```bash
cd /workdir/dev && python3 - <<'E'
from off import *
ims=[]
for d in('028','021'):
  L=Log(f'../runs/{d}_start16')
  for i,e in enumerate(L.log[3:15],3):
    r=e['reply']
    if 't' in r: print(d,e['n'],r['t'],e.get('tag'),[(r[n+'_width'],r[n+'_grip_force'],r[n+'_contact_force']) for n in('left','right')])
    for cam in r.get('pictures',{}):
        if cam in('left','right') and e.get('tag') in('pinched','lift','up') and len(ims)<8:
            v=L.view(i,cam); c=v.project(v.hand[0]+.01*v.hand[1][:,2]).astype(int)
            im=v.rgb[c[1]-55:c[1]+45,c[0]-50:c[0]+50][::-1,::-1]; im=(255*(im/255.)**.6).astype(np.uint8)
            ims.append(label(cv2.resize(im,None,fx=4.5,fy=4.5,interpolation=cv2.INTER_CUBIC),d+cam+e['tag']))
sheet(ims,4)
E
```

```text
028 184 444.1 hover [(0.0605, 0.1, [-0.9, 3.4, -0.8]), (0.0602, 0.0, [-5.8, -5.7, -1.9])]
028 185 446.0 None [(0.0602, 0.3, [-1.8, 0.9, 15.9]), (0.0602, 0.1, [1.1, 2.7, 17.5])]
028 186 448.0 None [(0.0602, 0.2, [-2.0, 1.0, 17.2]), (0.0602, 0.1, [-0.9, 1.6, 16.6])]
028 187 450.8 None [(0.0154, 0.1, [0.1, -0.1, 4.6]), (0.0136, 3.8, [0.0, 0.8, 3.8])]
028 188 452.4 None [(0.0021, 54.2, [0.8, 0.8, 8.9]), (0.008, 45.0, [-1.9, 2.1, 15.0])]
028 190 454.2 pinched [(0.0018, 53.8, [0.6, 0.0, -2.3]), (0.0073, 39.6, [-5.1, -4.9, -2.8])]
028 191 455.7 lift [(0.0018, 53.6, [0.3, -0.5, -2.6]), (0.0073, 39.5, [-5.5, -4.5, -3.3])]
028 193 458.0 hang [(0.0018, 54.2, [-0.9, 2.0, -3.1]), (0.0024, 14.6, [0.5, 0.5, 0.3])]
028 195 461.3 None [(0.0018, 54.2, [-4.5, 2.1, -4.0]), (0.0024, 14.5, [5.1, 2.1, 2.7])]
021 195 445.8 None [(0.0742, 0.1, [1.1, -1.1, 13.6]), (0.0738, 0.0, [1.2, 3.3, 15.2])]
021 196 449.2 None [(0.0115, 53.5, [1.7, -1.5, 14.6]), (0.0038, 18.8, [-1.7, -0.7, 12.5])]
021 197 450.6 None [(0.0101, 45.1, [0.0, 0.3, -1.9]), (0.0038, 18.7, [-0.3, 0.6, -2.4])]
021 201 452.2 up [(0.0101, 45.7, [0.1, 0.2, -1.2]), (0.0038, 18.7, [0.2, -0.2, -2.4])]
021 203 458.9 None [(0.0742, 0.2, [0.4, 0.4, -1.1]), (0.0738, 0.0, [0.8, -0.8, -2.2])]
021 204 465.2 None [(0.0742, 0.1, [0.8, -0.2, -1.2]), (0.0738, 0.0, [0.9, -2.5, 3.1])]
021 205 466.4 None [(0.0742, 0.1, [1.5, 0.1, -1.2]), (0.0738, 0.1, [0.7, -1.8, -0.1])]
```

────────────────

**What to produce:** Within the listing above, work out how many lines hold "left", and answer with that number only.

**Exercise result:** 2